Cela dit avec la plus grande fermeté, on n’est sans doute pas obligé d’être d’accord avec Mme Flavie Flament quand elle appelle David Hamilton « cet homme« , ou quand elle dit à la presse : “Même si c’est dramatique, ça en dit long sur la lâcheté de cet homme qui a préféré fuir pour échapper à ses responsabilités. C’est une pitoyable révérence“.

En effet, les accusations portées par Mme Flavie Flament contre David Hamilton étaient bien dignes de susciter l’émotion, mais tout avocat pourra confirmer – c’est même une base du Droit des démocraties – que les accusations doivent être prouvées.

Or, pour des motifs que j’ignore, mais au sujet desquels il sera peut-être un jour possible de faire toute la lumière, les accusations de Mme Flament ont été lancées plus de trente ans après les faits présumés, et cela dans un livre probablement écrit mais en tout cas signé par ladite Mme Flament aux éditions Lattès.

Il y avait donc prescription, même dans le cas où les faits reprochés à David Hamilton eussent été avérés.

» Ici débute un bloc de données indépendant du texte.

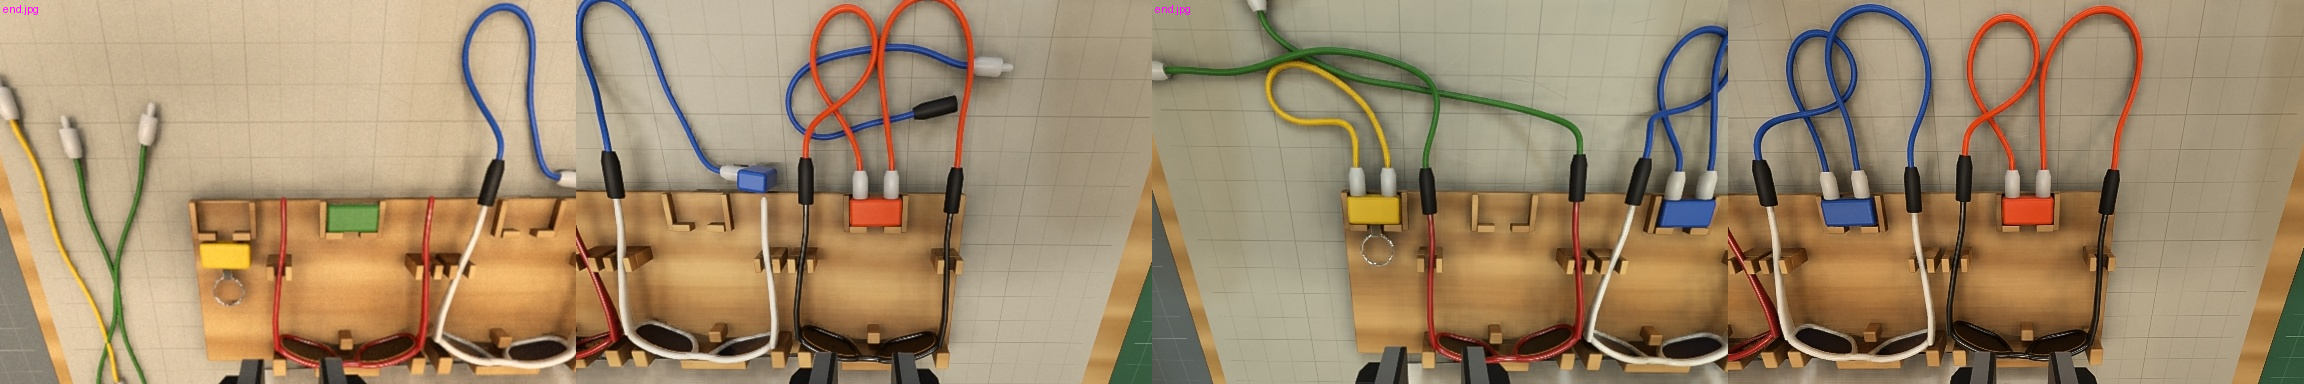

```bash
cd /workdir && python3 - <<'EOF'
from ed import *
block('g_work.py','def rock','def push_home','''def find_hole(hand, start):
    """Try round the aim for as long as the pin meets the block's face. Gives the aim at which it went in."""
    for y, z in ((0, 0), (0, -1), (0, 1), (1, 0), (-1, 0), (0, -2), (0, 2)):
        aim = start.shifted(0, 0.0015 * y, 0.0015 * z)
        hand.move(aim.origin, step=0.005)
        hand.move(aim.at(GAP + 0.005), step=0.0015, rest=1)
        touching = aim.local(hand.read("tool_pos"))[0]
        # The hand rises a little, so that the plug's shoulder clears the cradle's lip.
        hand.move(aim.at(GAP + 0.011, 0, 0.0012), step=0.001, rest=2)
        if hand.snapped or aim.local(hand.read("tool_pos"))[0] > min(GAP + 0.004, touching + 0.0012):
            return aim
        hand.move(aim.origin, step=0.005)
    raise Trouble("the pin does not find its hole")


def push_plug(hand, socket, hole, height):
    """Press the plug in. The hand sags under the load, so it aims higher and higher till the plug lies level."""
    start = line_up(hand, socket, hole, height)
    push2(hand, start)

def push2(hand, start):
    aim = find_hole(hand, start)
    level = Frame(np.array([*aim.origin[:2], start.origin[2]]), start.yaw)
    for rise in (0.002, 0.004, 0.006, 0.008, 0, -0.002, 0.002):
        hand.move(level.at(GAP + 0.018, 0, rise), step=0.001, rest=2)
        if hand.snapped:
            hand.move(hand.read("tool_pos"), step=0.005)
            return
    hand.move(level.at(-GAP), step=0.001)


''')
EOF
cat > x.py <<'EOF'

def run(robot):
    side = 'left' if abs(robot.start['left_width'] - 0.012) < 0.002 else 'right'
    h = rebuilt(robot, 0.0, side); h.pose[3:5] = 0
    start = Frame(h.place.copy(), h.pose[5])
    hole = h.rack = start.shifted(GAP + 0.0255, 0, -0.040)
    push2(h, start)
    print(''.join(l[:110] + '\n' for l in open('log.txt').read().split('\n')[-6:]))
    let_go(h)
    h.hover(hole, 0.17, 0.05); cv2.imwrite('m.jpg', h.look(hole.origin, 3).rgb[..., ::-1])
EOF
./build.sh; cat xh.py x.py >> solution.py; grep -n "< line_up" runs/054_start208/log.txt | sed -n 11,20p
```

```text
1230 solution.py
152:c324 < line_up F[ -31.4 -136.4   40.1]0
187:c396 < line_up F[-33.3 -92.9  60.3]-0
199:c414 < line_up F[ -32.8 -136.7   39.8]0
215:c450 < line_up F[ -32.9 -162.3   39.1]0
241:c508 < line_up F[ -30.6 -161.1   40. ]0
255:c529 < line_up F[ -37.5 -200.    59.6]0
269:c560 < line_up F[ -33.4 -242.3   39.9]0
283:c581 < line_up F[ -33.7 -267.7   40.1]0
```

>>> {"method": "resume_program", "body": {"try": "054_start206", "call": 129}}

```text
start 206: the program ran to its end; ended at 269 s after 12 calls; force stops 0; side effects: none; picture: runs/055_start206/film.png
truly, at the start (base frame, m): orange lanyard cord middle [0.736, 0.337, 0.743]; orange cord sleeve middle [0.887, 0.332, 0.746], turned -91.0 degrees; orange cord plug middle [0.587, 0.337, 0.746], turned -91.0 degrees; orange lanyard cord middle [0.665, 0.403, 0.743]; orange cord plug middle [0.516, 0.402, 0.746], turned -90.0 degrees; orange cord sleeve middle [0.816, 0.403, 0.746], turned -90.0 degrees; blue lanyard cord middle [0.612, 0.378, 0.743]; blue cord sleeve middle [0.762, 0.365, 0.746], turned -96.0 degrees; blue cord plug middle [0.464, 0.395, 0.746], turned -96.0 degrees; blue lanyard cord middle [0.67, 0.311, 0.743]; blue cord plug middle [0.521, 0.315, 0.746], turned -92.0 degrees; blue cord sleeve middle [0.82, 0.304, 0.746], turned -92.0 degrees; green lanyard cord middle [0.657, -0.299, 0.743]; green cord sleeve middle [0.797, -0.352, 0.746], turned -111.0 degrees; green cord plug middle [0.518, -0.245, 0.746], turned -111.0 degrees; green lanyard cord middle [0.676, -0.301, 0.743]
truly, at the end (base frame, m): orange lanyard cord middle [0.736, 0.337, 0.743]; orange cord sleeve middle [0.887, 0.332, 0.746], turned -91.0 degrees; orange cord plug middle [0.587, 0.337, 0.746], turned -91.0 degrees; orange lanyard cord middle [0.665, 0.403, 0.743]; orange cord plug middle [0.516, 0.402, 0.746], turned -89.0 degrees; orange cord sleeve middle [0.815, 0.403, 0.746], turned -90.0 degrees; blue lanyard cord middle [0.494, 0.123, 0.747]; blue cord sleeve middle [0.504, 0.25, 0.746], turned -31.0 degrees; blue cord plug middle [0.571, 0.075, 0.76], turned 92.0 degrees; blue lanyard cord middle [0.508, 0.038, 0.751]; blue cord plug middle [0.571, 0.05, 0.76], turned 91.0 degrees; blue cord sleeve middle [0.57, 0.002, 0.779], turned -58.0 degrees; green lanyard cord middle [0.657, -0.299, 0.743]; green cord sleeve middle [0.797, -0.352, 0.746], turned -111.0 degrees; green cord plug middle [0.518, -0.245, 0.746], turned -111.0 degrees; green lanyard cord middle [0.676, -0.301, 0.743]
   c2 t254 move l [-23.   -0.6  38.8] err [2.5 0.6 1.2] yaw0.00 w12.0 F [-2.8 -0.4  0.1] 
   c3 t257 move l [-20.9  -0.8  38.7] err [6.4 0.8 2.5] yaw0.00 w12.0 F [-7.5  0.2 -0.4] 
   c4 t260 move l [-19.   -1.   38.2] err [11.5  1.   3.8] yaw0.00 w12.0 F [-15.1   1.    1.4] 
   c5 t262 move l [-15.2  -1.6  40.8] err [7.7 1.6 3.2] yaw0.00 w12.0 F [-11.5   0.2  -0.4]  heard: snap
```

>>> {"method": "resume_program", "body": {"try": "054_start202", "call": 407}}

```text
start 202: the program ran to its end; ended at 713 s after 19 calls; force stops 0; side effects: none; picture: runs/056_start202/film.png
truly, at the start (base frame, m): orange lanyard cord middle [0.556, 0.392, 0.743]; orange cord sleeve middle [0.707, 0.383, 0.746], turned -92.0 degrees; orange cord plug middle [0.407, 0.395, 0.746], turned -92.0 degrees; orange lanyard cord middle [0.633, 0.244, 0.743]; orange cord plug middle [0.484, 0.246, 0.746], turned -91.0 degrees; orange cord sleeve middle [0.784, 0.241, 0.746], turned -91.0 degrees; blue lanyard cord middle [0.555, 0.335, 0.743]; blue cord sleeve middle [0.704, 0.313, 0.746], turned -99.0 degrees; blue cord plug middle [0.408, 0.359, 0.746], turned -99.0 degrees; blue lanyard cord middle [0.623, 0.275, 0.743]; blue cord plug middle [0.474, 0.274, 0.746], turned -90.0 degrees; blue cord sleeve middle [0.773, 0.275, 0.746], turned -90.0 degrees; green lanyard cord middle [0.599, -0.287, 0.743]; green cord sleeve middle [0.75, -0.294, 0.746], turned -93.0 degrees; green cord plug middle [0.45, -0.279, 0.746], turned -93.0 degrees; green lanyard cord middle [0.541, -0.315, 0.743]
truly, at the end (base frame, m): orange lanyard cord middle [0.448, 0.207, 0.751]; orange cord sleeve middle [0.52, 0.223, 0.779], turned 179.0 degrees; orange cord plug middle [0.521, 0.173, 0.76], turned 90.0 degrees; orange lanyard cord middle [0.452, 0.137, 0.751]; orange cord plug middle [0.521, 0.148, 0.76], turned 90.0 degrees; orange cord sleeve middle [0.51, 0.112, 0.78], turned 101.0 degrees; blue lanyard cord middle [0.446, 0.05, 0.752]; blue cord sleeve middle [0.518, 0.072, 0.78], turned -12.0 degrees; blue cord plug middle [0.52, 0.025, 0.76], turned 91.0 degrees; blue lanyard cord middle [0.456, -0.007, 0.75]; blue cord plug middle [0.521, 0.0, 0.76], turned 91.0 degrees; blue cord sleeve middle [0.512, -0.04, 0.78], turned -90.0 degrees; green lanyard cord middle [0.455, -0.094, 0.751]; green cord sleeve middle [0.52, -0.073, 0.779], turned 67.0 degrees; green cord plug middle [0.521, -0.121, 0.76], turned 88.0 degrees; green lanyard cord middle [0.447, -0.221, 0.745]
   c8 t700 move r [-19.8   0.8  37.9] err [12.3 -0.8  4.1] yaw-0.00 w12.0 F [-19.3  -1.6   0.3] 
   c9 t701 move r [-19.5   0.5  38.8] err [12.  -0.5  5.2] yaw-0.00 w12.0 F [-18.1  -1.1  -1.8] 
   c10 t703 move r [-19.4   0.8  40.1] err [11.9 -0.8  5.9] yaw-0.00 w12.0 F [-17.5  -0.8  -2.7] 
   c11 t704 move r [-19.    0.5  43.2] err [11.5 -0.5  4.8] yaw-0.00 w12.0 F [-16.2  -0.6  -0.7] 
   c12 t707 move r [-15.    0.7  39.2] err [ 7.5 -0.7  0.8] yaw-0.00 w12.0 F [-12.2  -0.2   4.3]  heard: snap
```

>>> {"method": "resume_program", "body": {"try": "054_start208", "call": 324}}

En effet, et par chance dans une démocratie, on ne condamne pas les gens à la suite d’accusations portées trente ans après les faits putatifs. C’est à cela que servent les procès, afin qu’il y ait un débat contradictoire et que les plaignants puissent apporter la démonstration des délits dont ils disent avoir été victimes.

A partir de là, j’entends dire que Mme Flavie Flament est présentatrice de télé, mais je n’ai encore lu nulle part qu’elle aspire au titre de philosophe. Même si, à notre époque, baucoup de gens se disent (pas forcément à raison) philosophes ou écrivains.

Or, pour décréter que le suicide d’un homme – de quelque homme que ce soit – est une « lâcheté », je crois qu’il faut une sagesse, une philosophie, une culture. Je ne crois pas que le suicide d’un homme soit comparable à celui d’un autre, et il existe dans l’histoire des suicides fameux qui sont cités comme exemples de courage (songeons à Socrate).

Qui peut donc dire que le suicide soit « courageux » ou « lâche », et qui peut dire si celui de David Hamilton est « lâche »?

Personnellement, je ne me permettrais pas de dire que le suicide de David Hamilton est une « lâcheté », parce que je n’étais pas présent sur les lieux, que je ne connaissais pas personnellement le photographe, et que je ne veux pas prendre la responsabilité de donner des étiquettes morales au suicide d’un vieil homme de 83 ans.

Si Mme Flament veut donner de telles étiquettes, libre à elle et grand bien lui fasse, naturellement.

Il en va de même quand Mme Flavie Flament déclare n’éprouver “aucune culpabilité“ concernant la mort de David Hamilton. Voilà peut-être, disons, peu de charité chrétienne.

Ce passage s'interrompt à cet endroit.